Ein gelungener Auftakt, eine spannende Story und vielseitige Charaktere.
Mit dem Begriff Spellcrafterin konnte ich vor dem Lesen des Buches nichts anfangen, aber es wird gut erklärt, so das man als LeserIn eine gute Vorstellung der Kraft bekommt. Lucy ist eine sehr sympathische Protagonistin, die einem ans Herz wächst. Ein gut zu lesender Schreibstil, angenehme Kapitellänge, ein spannende, unterhaltsame Srory, sie einfach Spaß macht. Ich mochte die Welt, die Beschreibung war sehr plakativ. Für mich ein gelungener Auftakt in eine spannende Reihe. Ich freue mich schon auf die Fortsetzungen, auf die wir aber noch eine ganze Weile warten müssen. Auf jeden Fall sehr lesenswert.
Topp Abschluss
Dark Venice. Silent Haze (Dark Venice 2) von Antonia Wesseling
Achtung: Band zwei einer Dilogie, man muss Band eins gelesen haben.
Die Filmvorführung des Unfalls von Tino sorgt für Erschrecken und dafür das Matteo und seine Freunde sich vor Gericht verantworten müssen. Für Merle ist der Schreck groß und sie leidet darunter. Aber eins sei gesagt, nicht ist so, wie es scheint.
Nachdem Buch eins mit einem diesen Cliffhänger endete, war ich schon sehr gespannt auf das zweite Buch der Dilogie. Und zum Glück musste ich nicht lange warten.

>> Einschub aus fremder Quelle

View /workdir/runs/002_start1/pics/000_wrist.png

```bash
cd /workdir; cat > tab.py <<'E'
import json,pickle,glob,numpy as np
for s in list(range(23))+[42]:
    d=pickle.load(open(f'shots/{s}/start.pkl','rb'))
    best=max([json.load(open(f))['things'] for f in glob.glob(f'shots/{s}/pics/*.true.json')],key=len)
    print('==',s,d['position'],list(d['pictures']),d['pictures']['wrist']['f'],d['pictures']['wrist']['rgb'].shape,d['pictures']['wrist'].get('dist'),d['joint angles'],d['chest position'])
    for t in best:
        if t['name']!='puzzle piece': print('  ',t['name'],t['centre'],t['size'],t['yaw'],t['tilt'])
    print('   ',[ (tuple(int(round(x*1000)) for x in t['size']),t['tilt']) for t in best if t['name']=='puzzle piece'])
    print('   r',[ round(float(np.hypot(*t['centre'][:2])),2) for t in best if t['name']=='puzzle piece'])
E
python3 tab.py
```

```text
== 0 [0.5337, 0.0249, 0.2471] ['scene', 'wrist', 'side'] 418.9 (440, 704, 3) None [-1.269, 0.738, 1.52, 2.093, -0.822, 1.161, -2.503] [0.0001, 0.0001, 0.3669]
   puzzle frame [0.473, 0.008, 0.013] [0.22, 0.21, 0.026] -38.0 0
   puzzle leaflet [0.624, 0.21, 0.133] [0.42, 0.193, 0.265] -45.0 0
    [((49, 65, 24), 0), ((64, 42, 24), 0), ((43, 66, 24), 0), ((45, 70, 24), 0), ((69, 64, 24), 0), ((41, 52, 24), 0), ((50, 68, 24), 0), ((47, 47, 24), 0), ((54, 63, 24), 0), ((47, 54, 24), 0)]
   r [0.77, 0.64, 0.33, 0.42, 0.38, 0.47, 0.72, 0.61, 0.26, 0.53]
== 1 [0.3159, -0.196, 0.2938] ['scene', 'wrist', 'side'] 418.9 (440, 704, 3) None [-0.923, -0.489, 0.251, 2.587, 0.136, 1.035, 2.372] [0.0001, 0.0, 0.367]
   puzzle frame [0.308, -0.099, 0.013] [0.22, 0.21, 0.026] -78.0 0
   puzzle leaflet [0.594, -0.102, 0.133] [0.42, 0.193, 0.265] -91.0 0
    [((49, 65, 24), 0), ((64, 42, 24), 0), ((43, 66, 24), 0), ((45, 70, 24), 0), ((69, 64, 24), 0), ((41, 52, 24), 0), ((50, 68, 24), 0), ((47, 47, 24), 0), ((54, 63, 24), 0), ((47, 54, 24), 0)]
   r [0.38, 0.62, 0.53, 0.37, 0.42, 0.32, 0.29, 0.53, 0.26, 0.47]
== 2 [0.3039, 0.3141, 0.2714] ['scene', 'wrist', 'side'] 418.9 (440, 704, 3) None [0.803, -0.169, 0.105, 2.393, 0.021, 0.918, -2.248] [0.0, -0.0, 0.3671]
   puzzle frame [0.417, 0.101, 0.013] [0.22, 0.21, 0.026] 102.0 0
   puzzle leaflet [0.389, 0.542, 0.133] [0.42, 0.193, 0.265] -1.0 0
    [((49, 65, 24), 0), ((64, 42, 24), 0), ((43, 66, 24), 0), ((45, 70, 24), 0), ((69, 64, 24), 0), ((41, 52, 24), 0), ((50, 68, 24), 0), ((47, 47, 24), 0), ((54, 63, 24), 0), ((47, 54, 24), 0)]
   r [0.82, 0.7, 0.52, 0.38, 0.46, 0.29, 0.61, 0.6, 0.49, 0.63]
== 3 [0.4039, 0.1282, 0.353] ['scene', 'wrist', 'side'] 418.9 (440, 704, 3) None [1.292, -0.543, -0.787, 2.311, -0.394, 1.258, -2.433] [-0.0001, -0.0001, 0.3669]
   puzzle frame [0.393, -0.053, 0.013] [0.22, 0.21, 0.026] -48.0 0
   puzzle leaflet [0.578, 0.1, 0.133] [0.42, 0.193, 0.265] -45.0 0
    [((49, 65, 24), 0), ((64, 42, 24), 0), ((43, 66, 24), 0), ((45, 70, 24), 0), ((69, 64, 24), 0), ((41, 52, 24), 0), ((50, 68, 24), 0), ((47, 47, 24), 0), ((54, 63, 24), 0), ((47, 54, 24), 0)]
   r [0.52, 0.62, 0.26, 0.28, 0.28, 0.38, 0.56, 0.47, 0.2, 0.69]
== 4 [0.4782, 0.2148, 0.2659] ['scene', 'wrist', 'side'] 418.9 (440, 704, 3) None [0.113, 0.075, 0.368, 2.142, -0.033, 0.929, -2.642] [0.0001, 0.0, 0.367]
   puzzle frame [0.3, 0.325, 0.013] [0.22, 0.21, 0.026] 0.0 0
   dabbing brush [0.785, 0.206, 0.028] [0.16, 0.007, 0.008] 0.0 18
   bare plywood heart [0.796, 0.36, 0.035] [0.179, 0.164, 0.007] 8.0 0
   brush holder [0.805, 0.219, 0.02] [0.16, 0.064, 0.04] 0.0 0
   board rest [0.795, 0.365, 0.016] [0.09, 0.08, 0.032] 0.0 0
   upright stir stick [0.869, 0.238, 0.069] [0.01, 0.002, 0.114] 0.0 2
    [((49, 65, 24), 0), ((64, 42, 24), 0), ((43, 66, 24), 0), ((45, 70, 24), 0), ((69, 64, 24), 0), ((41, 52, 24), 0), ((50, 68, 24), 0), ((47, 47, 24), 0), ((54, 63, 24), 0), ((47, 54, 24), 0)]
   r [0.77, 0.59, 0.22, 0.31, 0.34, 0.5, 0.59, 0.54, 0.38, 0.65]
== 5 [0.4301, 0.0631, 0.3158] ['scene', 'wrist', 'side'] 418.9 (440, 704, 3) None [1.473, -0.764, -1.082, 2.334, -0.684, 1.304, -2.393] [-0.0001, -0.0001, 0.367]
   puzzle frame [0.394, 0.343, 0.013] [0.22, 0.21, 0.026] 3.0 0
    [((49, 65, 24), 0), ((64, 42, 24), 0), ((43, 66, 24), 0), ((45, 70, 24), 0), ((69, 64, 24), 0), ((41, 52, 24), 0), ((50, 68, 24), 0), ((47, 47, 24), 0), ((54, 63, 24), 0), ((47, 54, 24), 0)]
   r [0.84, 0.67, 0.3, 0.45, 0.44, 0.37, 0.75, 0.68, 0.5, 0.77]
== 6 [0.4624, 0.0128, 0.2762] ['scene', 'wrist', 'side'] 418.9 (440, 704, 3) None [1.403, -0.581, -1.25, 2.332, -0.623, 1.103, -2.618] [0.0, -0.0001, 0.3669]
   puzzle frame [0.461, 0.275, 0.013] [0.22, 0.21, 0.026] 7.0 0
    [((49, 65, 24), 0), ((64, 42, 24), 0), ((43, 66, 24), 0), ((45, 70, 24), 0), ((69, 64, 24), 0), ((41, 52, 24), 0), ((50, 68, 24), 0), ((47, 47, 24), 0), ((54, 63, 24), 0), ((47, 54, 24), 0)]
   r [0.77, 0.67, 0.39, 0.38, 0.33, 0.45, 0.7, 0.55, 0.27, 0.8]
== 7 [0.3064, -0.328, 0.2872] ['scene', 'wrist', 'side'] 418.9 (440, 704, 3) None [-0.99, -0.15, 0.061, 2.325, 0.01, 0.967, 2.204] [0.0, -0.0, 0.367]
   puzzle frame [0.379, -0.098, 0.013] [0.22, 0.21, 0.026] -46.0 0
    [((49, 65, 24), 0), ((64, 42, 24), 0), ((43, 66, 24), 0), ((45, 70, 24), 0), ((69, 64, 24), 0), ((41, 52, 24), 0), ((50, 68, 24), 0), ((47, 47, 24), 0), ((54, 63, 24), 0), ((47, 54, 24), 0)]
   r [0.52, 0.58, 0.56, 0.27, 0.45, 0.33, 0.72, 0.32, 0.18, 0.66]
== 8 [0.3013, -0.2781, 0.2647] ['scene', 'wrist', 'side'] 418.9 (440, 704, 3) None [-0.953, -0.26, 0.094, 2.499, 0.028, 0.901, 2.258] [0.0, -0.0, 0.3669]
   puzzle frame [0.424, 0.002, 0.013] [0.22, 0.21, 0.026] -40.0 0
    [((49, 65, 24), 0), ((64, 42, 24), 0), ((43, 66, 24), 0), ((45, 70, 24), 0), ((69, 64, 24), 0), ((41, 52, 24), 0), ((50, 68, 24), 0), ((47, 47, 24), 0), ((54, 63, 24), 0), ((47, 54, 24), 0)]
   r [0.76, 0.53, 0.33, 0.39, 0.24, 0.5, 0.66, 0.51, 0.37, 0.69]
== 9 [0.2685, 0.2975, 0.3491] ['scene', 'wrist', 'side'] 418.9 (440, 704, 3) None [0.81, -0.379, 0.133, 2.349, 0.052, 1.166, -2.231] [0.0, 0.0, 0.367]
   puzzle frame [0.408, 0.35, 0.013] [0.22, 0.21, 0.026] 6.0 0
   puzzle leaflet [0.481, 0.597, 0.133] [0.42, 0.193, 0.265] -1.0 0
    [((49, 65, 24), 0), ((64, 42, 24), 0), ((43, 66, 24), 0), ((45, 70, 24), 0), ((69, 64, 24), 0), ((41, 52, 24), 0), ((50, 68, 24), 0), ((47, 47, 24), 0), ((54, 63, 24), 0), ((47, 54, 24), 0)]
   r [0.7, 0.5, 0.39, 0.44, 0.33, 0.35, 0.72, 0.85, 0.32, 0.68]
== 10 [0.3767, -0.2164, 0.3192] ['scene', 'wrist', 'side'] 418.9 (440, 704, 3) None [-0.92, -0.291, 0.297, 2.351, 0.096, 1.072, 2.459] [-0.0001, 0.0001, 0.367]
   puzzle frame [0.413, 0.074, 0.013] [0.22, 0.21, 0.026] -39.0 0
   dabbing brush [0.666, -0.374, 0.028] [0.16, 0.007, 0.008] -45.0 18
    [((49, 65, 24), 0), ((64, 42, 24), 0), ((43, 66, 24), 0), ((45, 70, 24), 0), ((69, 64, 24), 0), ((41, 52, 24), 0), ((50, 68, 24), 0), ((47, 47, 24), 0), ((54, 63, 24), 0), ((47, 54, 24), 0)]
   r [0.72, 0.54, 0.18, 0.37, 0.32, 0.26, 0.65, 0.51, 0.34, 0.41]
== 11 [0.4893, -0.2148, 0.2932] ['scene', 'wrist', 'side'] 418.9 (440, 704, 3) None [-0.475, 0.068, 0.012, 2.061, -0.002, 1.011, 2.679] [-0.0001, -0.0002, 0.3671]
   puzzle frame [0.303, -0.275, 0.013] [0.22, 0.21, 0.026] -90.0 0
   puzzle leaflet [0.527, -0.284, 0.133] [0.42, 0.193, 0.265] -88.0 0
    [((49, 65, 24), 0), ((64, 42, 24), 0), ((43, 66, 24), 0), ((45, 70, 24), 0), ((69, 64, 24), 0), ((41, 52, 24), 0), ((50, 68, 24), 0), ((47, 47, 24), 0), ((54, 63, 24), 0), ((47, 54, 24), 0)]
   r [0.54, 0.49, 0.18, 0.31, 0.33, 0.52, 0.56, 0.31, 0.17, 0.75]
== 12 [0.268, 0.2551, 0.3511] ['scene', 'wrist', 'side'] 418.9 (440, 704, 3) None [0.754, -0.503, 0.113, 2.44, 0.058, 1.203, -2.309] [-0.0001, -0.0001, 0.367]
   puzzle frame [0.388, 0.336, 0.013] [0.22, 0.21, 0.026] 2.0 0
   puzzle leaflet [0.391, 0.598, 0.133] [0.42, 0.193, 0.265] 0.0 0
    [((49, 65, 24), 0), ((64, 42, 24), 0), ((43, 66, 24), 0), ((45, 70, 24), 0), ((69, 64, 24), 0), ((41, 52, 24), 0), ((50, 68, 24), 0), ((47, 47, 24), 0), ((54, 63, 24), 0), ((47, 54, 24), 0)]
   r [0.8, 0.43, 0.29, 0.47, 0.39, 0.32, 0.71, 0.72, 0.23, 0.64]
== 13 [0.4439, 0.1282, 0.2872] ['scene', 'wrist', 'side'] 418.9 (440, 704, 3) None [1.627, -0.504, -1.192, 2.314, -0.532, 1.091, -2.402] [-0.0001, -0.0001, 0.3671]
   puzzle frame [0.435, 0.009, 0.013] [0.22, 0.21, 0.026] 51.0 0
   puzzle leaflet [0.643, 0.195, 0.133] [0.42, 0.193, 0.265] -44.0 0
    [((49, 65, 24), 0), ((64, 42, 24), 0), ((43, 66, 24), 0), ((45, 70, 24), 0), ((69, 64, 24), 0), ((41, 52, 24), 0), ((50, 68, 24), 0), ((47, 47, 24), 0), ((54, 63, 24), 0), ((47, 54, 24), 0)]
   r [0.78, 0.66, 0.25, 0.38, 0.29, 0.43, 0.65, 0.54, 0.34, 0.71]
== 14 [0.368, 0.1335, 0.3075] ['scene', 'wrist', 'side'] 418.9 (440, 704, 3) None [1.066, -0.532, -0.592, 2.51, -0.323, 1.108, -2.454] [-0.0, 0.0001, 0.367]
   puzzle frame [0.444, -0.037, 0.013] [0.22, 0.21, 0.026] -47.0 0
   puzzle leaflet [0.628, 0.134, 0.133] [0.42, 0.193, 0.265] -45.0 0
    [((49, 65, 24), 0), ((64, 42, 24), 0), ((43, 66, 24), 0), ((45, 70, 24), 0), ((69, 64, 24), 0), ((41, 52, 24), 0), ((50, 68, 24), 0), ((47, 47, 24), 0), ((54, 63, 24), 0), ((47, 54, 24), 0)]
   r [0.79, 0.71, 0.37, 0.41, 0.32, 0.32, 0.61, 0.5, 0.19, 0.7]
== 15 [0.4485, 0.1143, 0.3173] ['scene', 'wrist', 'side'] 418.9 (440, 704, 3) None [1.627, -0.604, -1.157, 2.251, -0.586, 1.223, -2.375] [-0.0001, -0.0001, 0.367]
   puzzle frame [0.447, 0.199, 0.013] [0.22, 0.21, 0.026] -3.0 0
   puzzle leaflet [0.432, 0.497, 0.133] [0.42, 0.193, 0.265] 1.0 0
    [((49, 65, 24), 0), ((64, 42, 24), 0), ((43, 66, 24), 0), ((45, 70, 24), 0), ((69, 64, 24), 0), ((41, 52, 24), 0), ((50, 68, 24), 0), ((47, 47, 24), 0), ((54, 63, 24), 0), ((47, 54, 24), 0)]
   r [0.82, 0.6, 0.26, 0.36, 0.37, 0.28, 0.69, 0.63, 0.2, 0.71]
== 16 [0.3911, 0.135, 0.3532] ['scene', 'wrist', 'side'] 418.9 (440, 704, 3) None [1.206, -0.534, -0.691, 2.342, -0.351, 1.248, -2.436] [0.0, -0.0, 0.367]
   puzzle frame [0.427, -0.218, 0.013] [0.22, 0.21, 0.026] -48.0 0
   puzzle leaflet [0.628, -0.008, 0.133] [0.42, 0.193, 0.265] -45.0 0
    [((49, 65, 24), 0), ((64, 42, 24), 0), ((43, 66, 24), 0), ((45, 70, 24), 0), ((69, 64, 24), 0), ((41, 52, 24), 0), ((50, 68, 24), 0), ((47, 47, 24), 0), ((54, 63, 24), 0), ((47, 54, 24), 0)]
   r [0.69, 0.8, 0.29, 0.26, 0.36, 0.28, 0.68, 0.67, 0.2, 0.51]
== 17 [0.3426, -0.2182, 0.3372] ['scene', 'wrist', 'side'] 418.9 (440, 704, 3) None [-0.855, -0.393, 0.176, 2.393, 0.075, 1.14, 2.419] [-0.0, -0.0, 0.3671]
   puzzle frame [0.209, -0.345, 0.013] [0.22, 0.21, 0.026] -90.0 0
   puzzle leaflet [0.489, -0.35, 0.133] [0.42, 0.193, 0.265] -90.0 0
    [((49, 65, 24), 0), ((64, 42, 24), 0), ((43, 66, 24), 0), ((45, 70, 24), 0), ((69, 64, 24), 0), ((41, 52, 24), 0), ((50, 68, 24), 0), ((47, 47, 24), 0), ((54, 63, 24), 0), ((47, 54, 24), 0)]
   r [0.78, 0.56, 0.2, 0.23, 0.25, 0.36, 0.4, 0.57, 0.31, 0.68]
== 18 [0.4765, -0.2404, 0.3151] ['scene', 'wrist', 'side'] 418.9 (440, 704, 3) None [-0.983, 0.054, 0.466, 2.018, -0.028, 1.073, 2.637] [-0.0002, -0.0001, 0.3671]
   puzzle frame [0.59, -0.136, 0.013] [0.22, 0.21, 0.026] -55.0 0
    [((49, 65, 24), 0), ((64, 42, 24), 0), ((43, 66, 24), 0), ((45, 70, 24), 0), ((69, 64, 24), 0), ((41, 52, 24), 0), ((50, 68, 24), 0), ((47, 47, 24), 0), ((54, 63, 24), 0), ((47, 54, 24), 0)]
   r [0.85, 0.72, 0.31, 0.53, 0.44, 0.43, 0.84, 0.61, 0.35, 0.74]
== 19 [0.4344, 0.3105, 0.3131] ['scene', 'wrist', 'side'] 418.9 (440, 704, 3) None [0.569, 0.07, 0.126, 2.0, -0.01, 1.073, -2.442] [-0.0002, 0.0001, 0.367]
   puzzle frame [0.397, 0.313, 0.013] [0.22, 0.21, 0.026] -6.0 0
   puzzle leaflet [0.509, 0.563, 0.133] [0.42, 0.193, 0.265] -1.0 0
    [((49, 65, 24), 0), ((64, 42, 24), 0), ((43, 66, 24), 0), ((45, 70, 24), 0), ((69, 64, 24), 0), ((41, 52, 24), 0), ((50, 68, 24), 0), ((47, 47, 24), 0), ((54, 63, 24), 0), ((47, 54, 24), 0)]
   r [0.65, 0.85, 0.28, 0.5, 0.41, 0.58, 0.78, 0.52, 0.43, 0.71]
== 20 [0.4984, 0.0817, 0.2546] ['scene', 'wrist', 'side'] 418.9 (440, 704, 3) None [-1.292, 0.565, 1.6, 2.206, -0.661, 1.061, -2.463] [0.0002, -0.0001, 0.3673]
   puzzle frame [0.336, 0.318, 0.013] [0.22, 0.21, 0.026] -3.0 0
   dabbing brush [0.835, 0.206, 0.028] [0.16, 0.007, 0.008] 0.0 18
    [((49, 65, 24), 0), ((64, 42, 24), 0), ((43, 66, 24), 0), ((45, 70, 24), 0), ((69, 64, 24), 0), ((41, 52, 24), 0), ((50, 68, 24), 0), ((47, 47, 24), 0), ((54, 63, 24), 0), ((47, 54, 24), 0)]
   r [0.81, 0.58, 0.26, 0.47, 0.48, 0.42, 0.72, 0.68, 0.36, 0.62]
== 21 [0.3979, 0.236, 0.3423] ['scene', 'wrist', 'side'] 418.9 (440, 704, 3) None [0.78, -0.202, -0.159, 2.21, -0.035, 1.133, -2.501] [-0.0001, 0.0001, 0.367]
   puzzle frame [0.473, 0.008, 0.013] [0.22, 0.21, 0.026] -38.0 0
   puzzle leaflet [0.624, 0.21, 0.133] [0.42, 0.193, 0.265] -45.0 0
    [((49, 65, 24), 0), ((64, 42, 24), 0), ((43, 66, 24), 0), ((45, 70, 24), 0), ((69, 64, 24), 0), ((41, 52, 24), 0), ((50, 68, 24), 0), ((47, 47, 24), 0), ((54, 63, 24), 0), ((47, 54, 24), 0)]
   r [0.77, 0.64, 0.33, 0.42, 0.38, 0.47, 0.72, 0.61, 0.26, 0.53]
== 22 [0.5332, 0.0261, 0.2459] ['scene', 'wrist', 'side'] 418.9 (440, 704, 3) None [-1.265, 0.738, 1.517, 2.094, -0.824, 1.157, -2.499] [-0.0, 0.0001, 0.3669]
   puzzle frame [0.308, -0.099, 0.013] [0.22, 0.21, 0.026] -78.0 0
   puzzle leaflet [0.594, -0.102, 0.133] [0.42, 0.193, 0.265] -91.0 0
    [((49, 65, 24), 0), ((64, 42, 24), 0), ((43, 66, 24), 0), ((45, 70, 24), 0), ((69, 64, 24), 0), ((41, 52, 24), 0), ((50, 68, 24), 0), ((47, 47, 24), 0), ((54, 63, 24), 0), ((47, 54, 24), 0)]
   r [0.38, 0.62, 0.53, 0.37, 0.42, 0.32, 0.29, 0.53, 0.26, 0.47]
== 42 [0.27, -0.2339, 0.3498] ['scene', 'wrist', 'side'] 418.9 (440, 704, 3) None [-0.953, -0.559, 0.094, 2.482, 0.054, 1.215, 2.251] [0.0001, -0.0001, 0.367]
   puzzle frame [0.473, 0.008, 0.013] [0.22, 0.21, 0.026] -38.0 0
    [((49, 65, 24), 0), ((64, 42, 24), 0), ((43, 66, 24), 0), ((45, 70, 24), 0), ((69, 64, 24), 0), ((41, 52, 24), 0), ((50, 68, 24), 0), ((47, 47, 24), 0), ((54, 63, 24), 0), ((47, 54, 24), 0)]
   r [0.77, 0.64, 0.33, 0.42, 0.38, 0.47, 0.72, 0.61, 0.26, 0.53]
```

Die Geschichte geht weiter, es bleibt spannend. Man muss meiner Meinung nach Teil eins unbedingt gelesen haben um der Story folgen zu können. Mir hat es wieder sehr viel Lesefreude bereitet, es war ein auf und ab der Gefühle, ich konnte sehr mitfühlen. Es ist aber schon sehr bedrückend, fast schon depressiv, unbedingt Trickerwarnung beachten. Es war für mich ein Topp Abschluss einer gelungenen Dilogie, die ich absolut empfehlen kann. Antonia Wesseling schreibt tolle Romane, aber keine Wohlfühlbücher.